God, hospitable and generous with His gifts, has prepared a table for us. The blessings He pours upon us runneth over. May we be drunk on the blessedness of God’s presence, despite the stripping away of so many things we claim as essential: affection, and community, communal prayer that doesn’t involve a computer screen, family celebrations, despite even the incomprehensible loss of the Eucharist.

May we be drunk on the blessed assurance of our Salvation in Christ, whatever our losses, whatever uncertainty or illness we face. 

The fruit of Lent is not Easter. The fruit of Lent is intimate relationship with the Divine, achieved by the stripping away of whatever is not God. Of course, our Lenten deprivations are usually voluntary, not imposed upon us. During this extraordinary Lent, we sacrifice even our self-determination. 

If we peel away our last attachments to this world as the soldiers peeled the tunic off Christ’s lifeless, broken body, if we are so stripped of all that belongs to this world, then when we meet the risen Christ, our love for God will not be diluted by our love of this worlds good, of distraction or of independence, or even by our love of one another. 

We will recognize the risen Christ before us.

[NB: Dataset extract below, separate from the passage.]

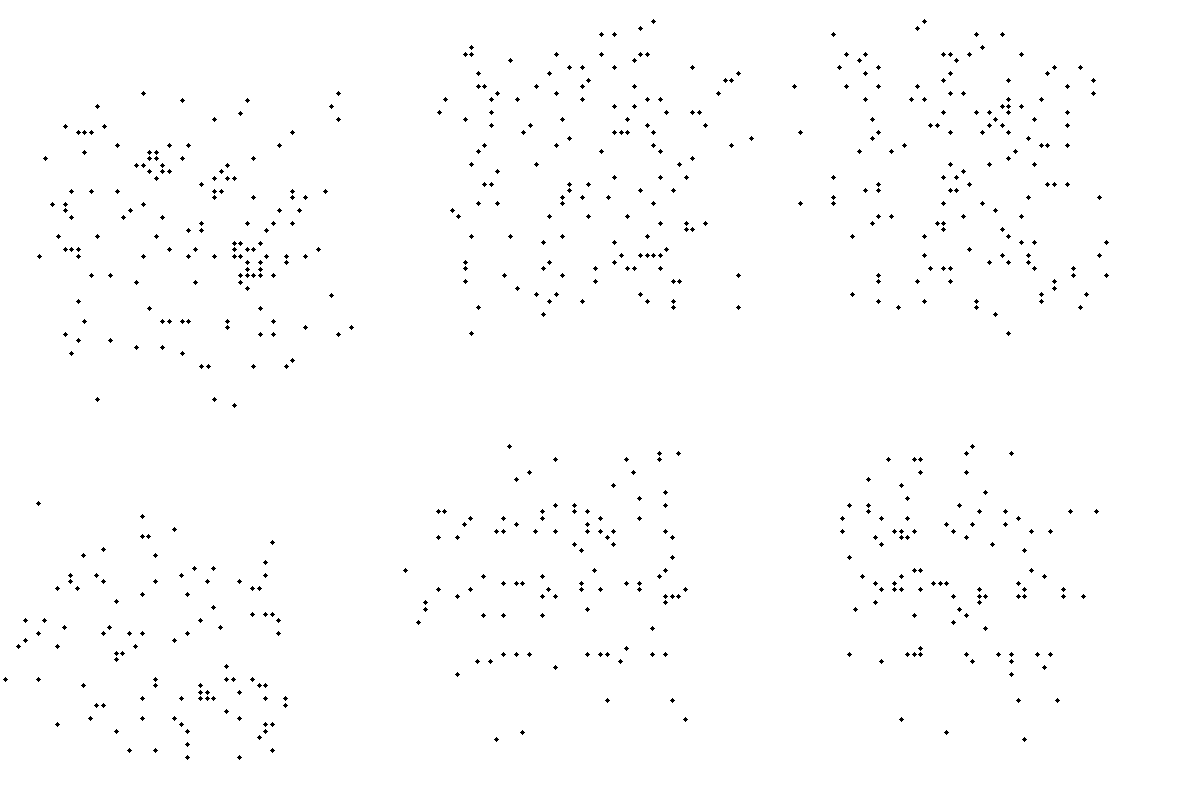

We will know God, because we have been so stripped and humbled we can see nothing else. When we recognize him, will say as St. Thomas did, “My Lord and My God.”

Dear friends, we are walking daily in the shadow of death, a valley whose length and width we do not know. We do not yet know the duration or magnitude of its evils. But we know God. And God knows all. Psalm 49 reads, “But God will redeem me from the realm of the dead; he will surely take me to himself.”

 

3E116FE1-3325-4CEE-8636-47142F2F0B2D
Photo credit: Joseph Rose

As Christ answered the lepers who called out to him from their isolation, the Lord, our shepherd, cannot help but answer us, lead us, calm us and feed us. God finds the hidden, like he found Hagar, and Moses, and like Jesus found his disciples shut away.

Jurgen Moltmann writes, “Death is the power of separation. Socially, it is experienced as isolation and loneliness. Eternal life is the power to unite. In this life, it is experienced as gathering into new community in eternal love.”

Though we are dispersed, though we pass our days isolation with every temptation to anxiety, we are not estranged from God. God has found us. God is reaching out to all of us. We are already dwelling together in the house of the Lord.